In un’ora scarsa usciamo dal tessuto urbano e arriviamo sulle sponde del Petit-Rhône, il ramo occidentale del delta del Rodano.
Il sentiero che imbocchiamo corre parallelo al fiume, mentre dal lato opposto, qualche metro più basse rispetto a noi, ci sono risaie a perdita d’occhio. La vegetazione ai bordi della pista è folta e variegata, anche se la fanno da padrone soprattutto degli alti canneti verdi.
La via alternativa scelta da Fabian si sviluppa quasi tutta in questo modo: una grande curva lunga chilometri e chilometri, tra il Petit-Rhône e i campi.
Da domani, invece, lasceremo che il fiume prosegua verso il Mediterraneo, mentre noi ci dirigeremo a Nord-Ovest.

Piccola note geografica: il Petit-Rhône ha un fratello maggiore, il Grand-Rhône – ramo orientale del delta del Rodano – e sono i due corsi d’acqua che delimitano la famosa Camargue. Purtroppo noi ne sfioreremo solamente il confine settentrionale, ma conto assolutamente di tornarci in futuro.

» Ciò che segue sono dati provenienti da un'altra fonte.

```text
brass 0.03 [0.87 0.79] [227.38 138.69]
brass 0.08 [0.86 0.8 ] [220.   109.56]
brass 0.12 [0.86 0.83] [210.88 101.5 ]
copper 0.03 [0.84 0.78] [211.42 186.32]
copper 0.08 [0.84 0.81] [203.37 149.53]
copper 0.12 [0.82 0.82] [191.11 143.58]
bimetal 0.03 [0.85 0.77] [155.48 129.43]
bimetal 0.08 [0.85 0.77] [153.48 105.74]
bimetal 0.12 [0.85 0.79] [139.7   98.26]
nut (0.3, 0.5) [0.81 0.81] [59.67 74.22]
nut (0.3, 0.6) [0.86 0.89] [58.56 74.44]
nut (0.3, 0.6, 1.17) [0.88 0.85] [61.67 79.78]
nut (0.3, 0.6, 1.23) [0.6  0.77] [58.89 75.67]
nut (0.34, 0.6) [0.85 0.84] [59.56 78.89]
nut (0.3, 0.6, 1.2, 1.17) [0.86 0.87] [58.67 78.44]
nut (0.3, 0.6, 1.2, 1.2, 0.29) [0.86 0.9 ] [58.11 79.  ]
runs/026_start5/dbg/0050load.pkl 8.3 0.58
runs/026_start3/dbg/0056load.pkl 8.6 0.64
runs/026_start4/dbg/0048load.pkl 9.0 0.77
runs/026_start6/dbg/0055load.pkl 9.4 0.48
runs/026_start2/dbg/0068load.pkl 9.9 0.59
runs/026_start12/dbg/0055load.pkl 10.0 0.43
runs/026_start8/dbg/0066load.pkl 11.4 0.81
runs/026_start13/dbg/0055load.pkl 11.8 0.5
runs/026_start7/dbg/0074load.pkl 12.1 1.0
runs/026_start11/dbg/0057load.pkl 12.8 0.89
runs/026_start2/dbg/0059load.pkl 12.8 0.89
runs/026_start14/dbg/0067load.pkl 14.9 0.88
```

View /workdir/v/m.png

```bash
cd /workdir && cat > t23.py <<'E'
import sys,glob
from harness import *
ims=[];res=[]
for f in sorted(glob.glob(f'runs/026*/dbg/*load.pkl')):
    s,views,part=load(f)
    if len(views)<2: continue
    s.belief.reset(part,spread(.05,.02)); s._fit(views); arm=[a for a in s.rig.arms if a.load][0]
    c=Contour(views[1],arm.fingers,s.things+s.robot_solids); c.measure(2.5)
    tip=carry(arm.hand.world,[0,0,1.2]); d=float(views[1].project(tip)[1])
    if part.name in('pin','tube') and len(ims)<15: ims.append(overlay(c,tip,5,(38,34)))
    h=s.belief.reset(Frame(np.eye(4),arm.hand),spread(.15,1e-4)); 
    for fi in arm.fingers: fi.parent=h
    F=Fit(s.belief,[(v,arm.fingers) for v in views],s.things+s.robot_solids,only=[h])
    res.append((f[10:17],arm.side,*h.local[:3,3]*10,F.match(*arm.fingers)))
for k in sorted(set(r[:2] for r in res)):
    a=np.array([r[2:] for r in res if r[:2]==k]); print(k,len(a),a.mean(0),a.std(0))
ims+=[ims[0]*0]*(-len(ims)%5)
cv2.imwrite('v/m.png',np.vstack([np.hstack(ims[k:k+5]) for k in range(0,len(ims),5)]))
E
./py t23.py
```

Durante il cammino le zanzare sono tante ma, come nei giorni tra Lodi e Vercelli, godo di un’inattesa immunità. Senza mostrare grande tatto, non riesco a evitare di riderne un po’ col povero Fabian, che invece è vittima di punture continue.
Altri animaletti che ci fanno compagnia per ore sono le lumache. Il sentiero ne è completamente pieno e basta un poco d’erba verdissima per nasconderle totalmente, condannandole a finire schiacciate a decine sotto i nostri scarponi. Il suono dei gusci che si frantumano è la nostra colonna sonora per una buona metà della mattina.

È su questo sinistro sottofondo che iniziamo a presentarci davvero l’un l’altro. Grazie alla possibilità di usare l’inglese, finiamo col parlare tantissimo. Conoscersi camminando è particolarmente bello: ci si apre reciprocamente con enorme scioltezza. Forse il moto continuo evita il formarsi di certe rigidità, non saprei.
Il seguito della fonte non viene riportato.